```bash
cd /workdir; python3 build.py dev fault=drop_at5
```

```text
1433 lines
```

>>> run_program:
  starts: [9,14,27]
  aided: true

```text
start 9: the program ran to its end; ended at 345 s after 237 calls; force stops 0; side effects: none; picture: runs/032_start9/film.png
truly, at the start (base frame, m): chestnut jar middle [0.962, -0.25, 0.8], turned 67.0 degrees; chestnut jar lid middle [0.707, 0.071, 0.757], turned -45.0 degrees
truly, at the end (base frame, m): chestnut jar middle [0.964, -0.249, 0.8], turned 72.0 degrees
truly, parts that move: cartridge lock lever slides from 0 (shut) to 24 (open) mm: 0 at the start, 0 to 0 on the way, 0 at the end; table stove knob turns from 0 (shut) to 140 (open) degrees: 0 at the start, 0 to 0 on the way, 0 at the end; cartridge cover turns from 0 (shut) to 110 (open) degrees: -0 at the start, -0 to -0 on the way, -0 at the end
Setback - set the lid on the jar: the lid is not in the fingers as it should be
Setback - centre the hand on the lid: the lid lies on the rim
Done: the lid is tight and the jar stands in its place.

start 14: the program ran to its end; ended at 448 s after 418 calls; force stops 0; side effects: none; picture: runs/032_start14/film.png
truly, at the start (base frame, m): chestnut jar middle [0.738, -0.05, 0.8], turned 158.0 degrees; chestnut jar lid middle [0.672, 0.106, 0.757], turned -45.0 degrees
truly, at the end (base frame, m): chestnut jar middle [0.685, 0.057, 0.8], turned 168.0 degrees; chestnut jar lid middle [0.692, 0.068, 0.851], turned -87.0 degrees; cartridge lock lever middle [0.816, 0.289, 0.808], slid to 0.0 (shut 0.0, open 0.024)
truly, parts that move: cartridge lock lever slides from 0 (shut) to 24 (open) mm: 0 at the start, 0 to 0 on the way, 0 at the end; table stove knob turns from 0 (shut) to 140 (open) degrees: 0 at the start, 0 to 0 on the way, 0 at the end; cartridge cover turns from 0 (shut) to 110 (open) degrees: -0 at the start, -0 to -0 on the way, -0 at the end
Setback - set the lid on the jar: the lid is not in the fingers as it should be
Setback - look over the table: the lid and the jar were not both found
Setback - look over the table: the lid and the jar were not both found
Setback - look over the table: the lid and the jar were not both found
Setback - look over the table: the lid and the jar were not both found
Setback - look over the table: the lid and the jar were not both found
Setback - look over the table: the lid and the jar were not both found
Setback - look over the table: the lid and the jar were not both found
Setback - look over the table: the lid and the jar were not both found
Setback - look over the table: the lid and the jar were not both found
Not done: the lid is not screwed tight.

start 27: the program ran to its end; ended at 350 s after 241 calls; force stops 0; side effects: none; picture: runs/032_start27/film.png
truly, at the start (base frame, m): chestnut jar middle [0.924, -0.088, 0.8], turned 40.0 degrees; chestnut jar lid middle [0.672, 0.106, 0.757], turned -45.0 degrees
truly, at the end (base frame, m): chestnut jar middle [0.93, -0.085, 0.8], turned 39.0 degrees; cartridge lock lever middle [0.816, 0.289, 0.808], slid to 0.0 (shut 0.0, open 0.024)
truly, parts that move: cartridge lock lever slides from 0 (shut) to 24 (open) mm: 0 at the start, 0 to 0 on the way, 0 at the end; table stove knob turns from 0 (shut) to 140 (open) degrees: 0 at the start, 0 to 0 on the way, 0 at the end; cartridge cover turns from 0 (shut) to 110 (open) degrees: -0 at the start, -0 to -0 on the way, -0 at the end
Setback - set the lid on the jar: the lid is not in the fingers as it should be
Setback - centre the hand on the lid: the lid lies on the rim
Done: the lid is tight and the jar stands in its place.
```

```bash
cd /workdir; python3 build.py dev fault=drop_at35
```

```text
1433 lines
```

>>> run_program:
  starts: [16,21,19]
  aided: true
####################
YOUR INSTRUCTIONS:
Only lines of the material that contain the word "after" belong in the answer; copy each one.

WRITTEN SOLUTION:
start 9: the program ran to its end; ended at 345 s after 237 calls; force stops 0; side effects: none; picture: runs/032_start9/film.png
start 14: the program ran to its end; ended at 448 s after 418 calls; force stops 0; side effects: none; picture: runs/032_start14/film.png
start 27: the program ran to its end; ended at 350 s after 241 calls; force stops 0; side effects: none; picture: runs/032_start27/film.png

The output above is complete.